10. The responsibility of implementing the Advanced Passenger Information System (API) rests with the Ministry of Interior (the law enforcement branch of the Islamic Republic of Iran). The Ministry of Interior is obliged to prepare the related system for operation within a period of two months for implementation and all organizations are obliged to cooperate in this respect.
11. The Management and Planning Organization of Iran, Ministry of Roads and Urban Development and the Cultural Heritage, Handicrafts and Tourism Organization of Iran are obliged to undertake the necessary steps to reduce the foreign currency demands of citizens travelling abroad and submit their detailed proposals to the First Vice President in this regard within the period of one month.
12. For prevention of capital flight, foreign exchange transfers should only be conducted in accordance with the rules and under the control of the Central Bank of the Islamic Republic of Iran by the banks and authorized exchange dealers.
13. Foreign exchange operations and foreign currency deals outside the announced regulations shall be considered smuggling and shall be dealt with in accordance with the Law of Combating Smuggling of Goods and the decrees of the Supreme National Security Council and the related organizations (Judiciary, Ministry of Interior, Ministry of Intelligence, Ministry of Justice and Law Enforcement Force of the Islamic Republic of Iran) shall prosecute the violators according to related laws and regulations.
14. For determining the manner of execution, time schedule and the implementation of this decree, a task force under the aegis of the Central Bank of Iran and with the membership of the ministries of economic affairs and finance and industry, mine and trade, Ministry of Interior and the Management and Planning Organization of Iran will be set in place. The secretariat of the mentioned task force will be located in the Central Bank of the Islamic Republic Iran and the foreign currency deputy of the bank will be the secretary of the task force. The task force is obliged to deliver a weekly report of the implementation of this decree to the President, First Vice-President and the secretariat of the economic staff of the government.

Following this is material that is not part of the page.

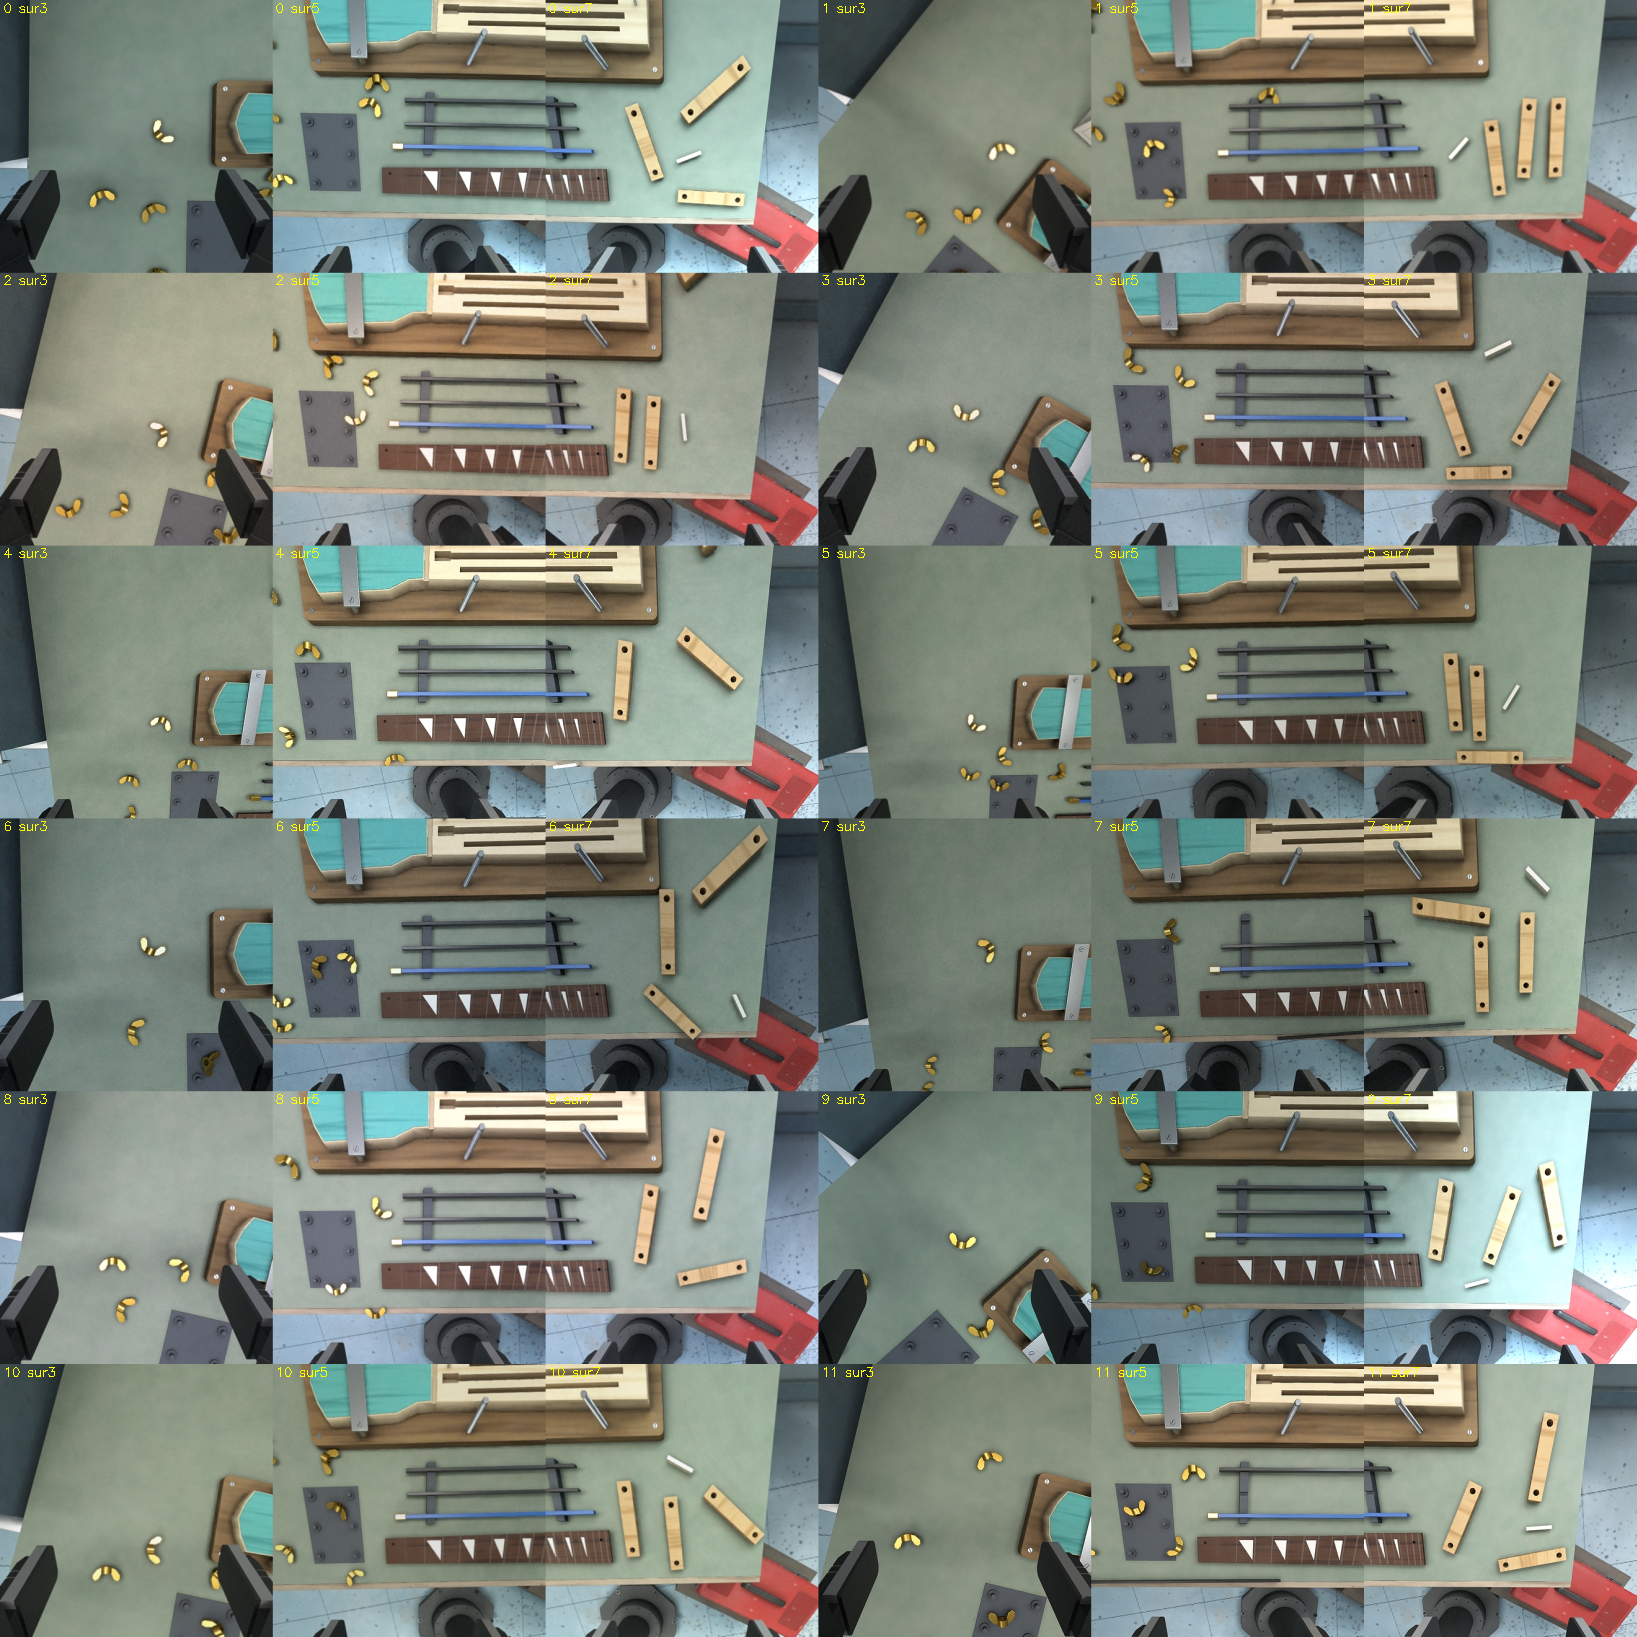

15. In order to cover the difference of the currency parity rate (42,000 rials for each US dollar) with respect to the import of the basic goods and medicaments, the amount of three thousand billion Rials (3.000.000.000.000) will be allocated out of the income accrued from unification of the foreign exchange parity rate. The Management and Planning Organization of Iran and the Central Bank of the Islamic Republic of Iran and Ministries of Industry, Mine and Trade and Agricultural Jihad are obliged to regulate this process to insure that the allocation of credit and goods is coordinated with the arrival of imported goods and submission of shipping documents. The list of the related goods will be supplied by the Ministries of Industry, Mine and Trade and Agriculture Jihad.
16. The amount of foreign currency allowed for each incoming passenger is 10, 000 euros or its equivalent in other currencies. Importing higher amounts if declared according to the rules of the Central bank of the Islamic Republic of Iran is permitted.